The TUI Skyla air conditioning failure that left 146 passengers stranded in Budapest is more than a story about broken machinery in a heatwave. It is a story about what a company knew, and when it knew it.

TUI has apologised, cancelled the Danube cruise, and confirmed that passengers will receive a full refund plus a £100 goodwill voucher. Flights home have been arranged. But the sequence of events disclosed by passengers makes the apology harder to accept at face value.

Passengers Say TUI Knew Before They Boarded

Judith Dunn, 83, paid £2,000 for what was meant to be a deeply personal trip. The cruise would have spanned the 60th anniversary of her marriage to her late husband and the 80th birthday of a friend who had also recently been widowed. Instead, she told the BBC it turned into a ‘nightmare’.

Passengers arrived in Budapest on Monday lunchtime and were brought aboard the Skyla, only to be told the air conditioning had failed. Around 19:30 local time they were transferred to hotels, with no food arrangements made on their behalf.

What followed from Dunn was the detail that ought to concern TUI most. ‘We have since found out that the air con has been broken for a little while,’ she said. ‘In fact the people who were here last week on a cruise had to be in a hotel as well. So they did know about this, so we were a little bit upset by that.’

TUI confirmed passengers on the previous sailing had been offered compensation. The company described the current fault as ‘a new matter,’ though it is not clear how that distinction was communicated to customers before they travelled.

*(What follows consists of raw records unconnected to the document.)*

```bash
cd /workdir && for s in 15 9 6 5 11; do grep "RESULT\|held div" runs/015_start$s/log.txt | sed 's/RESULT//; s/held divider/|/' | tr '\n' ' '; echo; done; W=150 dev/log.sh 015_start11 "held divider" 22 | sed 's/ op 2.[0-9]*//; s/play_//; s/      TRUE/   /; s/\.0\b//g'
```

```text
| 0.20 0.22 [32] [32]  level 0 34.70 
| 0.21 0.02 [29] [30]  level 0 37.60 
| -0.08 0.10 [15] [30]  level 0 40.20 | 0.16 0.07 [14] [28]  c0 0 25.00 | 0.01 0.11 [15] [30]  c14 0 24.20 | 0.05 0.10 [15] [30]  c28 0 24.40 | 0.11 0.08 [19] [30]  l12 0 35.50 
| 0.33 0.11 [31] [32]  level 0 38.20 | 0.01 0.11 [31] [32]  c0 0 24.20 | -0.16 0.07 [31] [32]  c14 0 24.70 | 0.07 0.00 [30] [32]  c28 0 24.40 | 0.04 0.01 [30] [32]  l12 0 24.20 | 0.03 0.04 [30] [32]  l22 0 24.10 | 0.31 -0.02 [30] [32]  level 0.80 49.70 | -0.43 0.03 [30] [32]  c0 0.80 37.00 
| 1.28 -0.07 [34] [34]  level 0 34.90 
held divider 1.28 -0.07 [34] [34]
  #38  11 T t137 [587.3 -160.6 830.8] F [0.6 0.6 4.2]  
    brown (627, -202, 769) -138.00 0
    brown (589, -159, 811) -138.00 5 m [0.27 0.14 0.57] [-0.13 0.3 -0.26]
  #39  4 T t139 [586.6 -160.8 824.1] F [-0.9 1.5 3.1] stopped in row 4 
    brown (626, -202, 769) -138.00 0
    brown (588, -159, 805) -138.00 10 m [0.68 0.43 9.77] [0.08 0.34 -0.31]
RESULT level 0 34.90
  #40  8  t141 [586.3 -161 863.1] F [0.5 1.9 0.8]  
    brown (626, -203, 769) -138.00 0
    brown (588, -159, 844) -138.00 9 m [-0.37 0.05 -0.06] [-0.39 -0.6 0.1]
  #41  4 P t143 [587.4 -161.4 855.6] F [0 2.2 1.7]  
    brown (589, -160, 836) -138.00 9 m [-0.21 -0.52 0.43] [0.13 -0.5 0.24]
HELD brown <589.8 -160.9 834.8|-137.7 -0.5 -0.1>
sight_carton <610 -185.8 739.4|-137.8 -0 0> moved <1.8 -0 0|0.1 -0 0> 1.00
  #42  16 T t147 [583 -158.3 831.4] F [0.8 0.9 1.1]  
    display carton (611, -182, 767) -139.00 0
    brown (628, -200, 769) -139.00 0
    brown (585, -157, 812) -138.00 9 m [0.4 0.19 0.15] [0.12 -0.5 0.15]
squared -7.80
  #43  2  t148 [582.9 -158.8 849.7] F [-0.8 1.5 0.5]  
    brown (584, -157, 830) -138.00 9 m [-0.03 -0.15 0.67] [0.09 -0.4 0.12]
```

Online forums add further texture. Johnny Wragg wrote that he was on the ‘Skyla at the moment sailing the Danube with no air con,’ describing conditions as ‘very uncomfortable to say the least.’ A cruise blogger who sailed the vessel in 2024 wrote that the air conditioning was ‘just really pathetic, like an old man blowing into the room.’

The TUI Skyla Air Conditioning Problem in Context

The Skyla is not a large ship. Crui.se ship statistics list her capacity at 151 passengers with a crew of 40, and she measures 135 metres in length. Sources conflict on her precise launch date: World of Cruising records an inauguration in 2020, while Crui.se states her maiden voyage was 2021. Either way, she is a young vessel. CruiseMapper records her as Malta-flagged and registered in Valletta.

Being a small, adults-only boutique ship is part of TUI’s positioning for her. It also means there is little slack when something goes wrong. With 39C forecast in Budapest on Tuesday, the absence of working air conditioning was not a minor inconvenience.

Fellow passenger Melanie Roberts praised the crew for keeping water supplied, but was candid about the atmosphere on board. ‘There are some elderly people on here and people who are not as mobile as others,’ she said. ‘I think basically now we’re getting to… the stage where people just want to go home.’

Travel Weekly confirmed TUI’s decision to cancel the cruise entirely after engineers failed to resolve the fault quickly enough.

TUI Group is not a company in distress. Its preliminary underlying EBIT for FY2025 rose 12.6 per cent to 1,459 million euros at constant currency, according to the TUI Group newsroom, driven in part by record results in its Hotels and Resorts and Cruises segments. The group operates 18 cruise ships across its fleet.

None of that makes the Budapest situation easier to explain to an 83-year-old who travelled to Hungary to mark two anniversaries that cannot be rescheduled.

A full refund and £100 will land in passengers’ accounts. The harder question, of whether TUI should have grounded the Skyla before boarding a second set of passengers onto a ship with a known fault in a forecast heatwave, is one the company has not yet answered directly. That question will follow this story further than the cruise itself.